Diarista de São Paulo ganha prêmio internacional de melhor construção

Diarista de São Paulo ganha prêmio internacional de melhor construção

Promovido por um dos sites mais influentes da área de arquitetura, o “Prêmio ArchDaily Building Of The Year 2016”, teve como um dos projetos vencedores um imóvel na zona leste de São Paulo.

O imóvel de 95m², que teve o projeto identificado como “Casa Vila Matilde”, foi adquirida na década de 80 pela diarista Dalvina Borges Ramos, e encontrava-se em condições críticas. Em 2013, enquanto Dalvina estava no banho, parte do teto desabou durante uma forte chuva na capital paulista. Foi o alerta: uma reforma era necessária o mais breve possível. “Eu tinha medo, a casa estava caindo”, afirma dona Dalva.

Marcelo Borges, filho de Dalvina, procurou então um escritório de arquitetura que pudesse viabilizar a reforma com dois pedidos: a obra deveria se adequar aos recursos financeiros restritos e a necessidade de entrega rápida. O valor não poderia ultrapassar os R$ 150 mil, acumulados em uma vida de suor e poupança.

O escritório escolhido, Terra e Tuma Arquitetos, acolheu o propósito, e, em menos de 01 ano entregou a nova casa a Dona Dalva. “A documentação estava em ordem. Queríamos manter isso em ordem também. Não queríamos nenhum engenheiro assinando, e não queríamos fazer o que é muito comum no bairro: contratar um amigo, ou vizinho para fazer a obra” explica Marcelo.

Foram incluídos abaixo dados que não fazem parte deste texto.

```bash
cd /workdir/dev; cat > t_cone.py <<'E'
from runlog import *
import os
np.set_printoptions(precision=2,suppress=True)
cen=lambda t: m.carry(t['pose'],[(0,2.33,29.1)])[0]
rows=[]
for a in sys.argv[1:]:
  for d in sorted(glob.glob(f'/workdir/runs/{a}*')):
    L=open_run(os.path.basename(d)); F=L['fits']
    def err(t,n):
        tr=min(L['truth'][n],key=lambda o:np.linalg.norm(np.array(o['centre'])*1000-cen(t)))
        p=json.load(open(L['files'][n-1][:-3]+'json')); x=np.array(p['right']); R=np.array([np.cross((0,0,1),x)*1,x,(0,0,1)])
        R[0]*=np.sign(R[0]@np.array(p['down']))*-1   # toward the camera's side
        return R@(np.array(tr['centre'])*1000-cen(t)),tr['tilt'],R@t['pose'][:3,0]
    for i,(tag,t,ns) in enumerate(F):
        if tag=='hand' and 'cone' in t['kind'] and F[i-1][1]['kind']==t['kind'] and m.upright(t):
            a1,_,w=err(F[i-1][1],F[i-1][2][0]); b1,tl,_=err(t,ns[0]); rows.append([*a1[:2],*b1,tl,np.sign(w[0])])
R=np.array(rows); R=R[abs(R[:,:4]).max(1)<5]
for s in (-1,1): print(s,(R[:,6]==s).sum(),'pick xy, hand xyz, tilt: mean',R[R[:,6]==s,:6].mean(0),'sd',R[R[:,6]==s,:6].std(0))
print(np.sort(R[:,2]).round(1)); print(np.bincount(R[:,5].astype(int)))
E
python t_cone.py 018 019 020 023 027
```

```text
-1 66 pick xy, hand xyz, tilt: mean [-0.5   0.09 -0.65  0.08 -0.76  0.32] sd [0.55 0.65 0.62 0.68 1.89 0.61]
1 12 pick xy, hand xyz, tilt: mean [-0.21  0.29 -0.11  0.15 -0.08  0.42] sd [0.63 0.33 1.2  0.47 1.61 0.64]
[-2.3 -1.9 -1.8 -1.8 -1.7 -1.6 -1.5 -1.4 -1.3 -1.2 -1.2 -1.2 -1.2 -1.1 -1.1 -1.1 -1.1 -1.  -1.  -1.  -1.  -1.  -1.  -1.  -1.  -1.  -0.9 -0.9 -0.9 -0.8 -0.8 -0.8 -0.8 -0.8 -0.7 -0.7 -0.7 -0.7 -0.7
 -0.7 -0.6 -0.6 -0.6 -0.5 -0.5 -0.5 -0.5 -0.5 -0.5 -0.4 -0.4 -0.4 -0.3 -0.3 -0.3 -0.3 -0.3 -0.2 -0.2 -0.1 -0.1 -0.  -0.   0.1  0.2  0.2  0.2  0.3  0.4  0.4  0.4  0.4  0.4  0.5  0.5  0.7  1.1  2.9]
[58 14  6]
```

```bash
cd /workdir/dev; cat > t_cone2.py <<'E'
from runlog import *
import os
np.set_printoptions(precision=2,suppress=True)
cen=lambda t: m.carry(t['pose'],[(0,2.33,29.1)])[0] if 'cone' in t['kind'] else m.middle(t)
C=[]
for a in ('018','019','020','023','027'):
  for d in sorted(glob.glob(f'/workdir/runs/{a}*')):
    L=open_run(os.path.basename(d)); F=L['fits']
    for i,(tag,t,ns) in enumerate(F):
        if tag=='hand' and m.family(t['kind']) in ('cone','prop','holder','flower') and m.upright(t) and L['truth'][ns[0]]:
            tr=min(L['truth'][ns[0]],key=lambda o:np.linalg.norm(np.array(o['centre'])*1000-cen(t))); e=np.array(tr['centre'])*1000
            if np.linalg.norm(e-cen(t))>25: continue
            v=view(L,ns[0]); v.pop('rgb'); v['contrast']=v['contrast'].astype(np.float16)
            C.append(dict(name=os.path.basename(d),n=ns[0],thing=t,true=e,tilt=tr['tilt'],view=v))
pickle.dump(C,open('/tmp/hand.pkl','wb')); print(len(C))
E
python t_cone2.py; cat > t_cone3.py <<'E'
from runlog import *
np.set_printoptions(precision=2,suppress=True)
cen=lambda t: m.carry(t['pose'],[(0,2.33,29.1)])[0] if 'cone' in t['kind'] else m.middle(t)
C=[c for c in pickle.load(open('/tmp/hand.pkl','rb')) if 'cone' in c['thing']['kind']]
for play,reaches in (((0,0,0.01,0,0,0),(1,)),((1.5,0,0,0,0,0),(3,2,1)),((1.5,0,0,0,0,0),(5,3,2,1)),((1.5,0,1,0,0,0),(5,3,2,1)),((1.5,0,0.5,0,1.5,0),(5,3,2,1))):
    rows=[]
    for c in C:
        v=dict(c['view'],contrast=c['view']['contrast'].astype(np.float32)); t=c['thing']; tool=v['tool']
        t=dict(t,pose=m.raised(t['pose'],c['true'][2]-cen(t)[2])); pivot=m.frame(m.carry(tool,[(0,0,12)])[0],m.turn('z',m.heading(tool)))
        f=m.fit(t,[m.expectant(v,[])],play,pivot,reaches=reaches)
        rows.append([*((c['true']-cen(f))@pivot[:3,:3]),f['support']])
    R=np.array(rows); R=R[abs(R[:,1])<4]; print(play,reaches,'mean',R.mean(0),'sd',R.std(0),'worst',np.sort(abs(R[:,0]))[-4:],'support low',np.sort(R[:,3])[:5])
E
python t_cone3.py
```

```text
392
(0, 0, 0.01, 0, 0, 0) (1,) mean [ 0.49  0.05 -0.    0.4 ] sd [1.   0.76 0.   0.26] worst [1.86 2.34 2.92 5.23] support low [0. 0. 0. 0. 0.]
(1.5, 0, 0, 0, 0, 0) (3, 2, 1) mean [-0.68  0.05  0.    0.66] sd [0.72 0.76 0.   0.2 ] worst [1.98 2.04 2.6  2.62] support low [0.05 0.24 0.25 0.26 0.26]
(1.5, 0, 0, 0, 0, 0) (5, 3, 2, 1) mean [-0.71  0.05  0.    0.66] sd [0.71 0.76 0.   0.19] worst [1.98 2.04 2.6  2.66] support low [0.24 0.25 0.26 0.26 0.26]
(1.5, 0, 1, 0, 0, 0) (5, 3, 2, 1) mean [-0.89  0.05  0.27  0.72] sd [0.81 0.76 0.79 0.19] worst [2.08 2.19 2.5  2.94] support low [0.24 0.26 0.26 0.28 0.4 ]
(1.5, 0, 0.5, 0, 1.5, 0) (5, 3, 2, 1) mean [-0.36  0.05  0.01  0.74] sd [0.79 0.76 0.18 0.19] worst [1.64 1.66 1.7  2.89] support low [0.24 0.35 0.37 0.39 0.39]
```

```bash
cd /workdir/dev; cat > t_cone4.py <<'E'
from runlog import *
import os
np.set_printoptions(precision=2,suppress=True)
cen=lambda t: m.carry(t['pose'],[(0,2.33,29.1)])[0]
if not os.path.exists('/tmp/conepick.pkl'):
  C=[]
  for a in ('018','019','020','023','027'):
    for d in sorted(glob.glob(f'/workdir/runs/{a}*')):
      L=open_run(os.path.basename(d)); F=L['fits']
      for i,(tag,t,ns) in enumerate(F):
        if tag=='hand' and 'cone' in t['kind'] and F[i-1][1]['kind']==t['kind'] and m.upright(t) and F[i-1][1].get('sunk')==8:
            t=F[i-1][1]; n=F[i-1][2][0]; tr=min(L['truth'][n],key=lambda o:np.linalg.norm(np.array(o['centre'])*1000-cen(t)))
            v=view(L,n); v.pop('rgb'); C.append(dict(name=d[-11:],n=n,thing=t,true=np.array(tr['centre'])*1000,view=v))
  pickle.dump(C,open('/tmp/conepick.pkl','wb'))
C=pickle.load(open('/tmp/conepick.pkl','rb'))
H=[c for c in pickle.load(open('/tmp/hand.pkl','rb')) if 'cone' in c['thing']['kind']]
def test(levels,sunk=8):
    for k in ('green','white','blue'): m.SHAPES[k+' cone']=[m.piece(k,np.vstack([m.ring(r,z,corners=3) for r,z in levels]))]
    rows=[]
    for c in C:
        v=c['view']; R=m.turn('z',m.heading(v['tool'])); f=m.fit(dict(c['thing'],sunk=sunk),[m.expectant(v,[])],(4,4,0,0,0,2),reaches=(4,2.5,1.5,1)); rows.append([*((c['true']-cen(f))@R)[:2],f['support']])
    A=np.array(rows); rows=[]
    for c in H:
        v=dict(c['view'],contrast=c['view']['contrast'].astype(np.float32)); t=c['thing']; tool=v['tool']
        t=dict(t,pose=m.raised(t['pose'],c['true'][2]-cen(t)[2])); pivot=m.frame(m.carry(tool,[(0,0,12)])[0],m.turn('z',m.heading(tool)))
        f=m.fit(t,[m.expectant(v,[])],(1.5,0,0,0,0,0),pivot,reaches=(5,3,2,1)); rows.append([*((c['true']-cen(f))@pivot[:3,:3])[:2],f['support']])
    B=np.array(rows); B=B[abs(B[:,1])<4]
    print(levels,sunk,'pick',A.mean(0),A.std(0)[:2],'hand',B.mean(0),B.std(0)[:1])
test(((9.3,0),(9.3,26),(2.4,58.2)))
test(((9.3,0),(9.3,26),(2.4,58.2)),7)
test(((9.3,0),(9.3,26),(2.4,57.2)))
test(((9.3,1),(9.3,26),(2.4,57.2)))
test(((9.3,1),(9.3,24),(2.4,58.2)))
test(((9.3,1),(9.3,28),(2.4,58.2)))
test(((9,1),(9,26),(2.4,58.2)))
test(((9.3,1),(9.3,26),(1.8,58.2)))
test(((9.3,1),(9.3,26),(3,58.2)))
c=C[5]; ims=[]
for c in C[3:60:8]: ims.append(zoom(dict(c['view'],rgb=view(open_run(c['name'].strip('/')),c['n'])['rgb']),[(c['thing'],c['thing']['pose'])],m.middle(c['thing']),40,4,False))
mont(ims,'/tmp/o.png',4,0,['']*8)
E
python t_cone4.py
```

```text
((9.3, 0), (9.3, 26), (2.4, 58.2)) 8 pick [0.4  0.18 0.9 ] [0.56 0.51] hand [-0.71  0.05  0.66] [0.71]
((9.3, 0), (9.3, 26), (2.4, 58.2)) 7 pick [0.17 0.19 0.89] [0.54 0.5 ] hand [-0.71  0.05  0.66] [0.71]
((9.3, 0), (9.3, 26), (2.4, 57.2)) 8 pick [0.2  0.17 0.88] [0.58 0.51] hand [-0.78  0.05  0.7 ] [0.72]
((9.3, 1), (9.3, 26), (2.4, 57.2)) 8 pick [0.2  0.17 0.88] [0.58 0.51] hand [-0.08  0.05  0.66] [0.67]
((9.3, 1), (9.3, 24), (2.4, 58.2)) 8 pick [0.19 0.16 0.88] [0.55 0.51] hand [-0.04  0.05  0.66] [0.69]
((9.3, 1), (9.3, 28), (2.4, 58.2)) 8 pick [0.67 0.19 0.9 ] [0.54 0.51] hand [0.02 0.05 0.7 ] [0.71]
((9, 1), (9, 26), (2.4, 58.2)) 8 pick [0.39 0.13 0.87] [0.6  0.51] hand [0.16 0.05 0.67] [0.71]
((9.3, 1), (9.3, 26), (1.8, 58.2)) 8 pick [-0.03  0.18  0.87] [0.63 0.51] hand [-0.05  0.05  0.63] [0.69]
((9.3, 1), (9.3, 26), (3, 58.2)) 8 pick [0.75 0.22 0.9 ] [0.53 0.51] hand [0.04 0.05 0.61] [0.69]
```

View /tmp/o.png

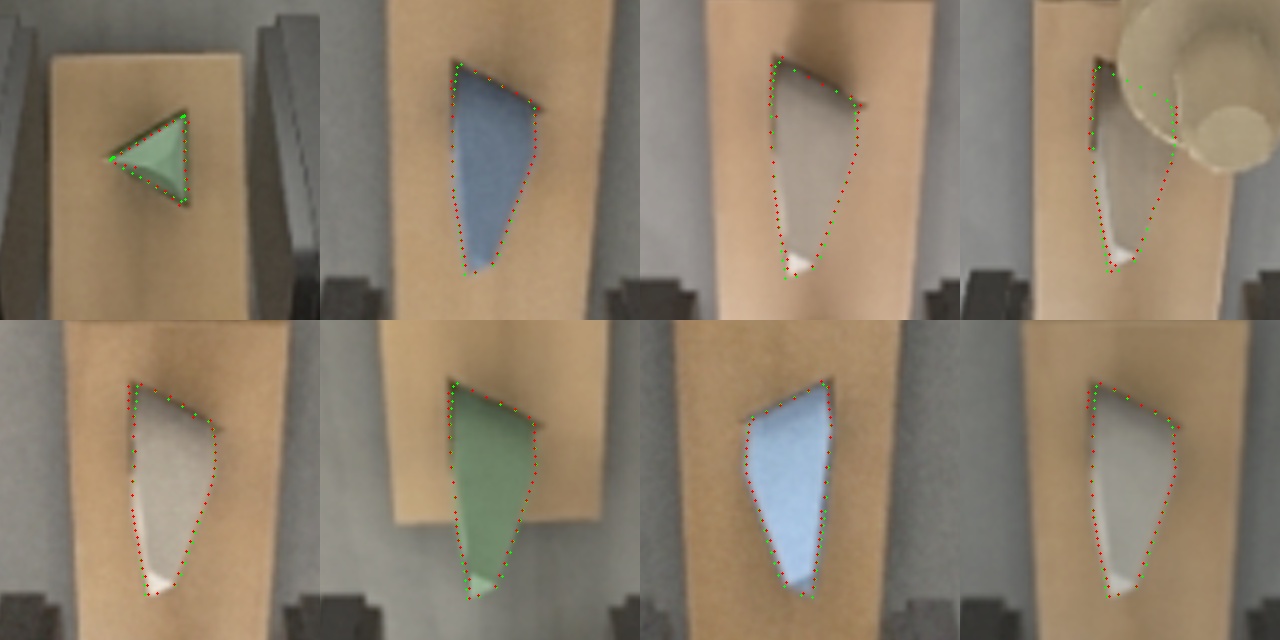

A casa precisou ser demolida. Foi feita a fundação e um novo imóvel. O quarto da mãe fica no térreo, assim como a maior parte dos espaços construídos. Apenas a horta e o segundo quarto, geralmente ocupado pelo filho, ficam no andar de cima. Há uma grande janela que separa a cozinha da área de serviço e do jardim, e que atrelada ao pé direito alto da construção, proporciona luminosidade e amplitude aos espaços. Os especialistas ainda fizeram um jardim central e uma horta no teto da laje da sala, projeto da paisagista Gabriella Omagui, que promove isolamento térmico ao impedir que o sol bata diretamente no local.

“Levamos o prêmio porque trabalhamos pela democratização da arquitetura. Essa não é uma casa virtuosa, com acabamentos de última geração. E além do orçamento restrito, usamos aqueles materiais porque é a forma como entendemos o conforto. Uma casa com blocos de concreto e estrutura aparente privilegia o espaço ao invés da superfície”, explica Tuma.

A conquista vem coroar uma vida de batalhas e suor. Dalvina, que deixou o interior da Bahia com os pais e 14 irmãos, veio trabalhar na zona rural de São Paulo, até ser contratada por uma família como empregada doméstica. Residiu no emprego, com seu filho pequeno, até conseguir comprar a sua sonhada casa, há mais de 25 anos.
Dona Dalva agora guarda dinheiro para comprar armários e instalar o piso branquinho que deseja.

“Eu acho minha história bonita. É uma história de vida.” (Dona Dalva, 74 anos).

Confira o projeto completo aqui.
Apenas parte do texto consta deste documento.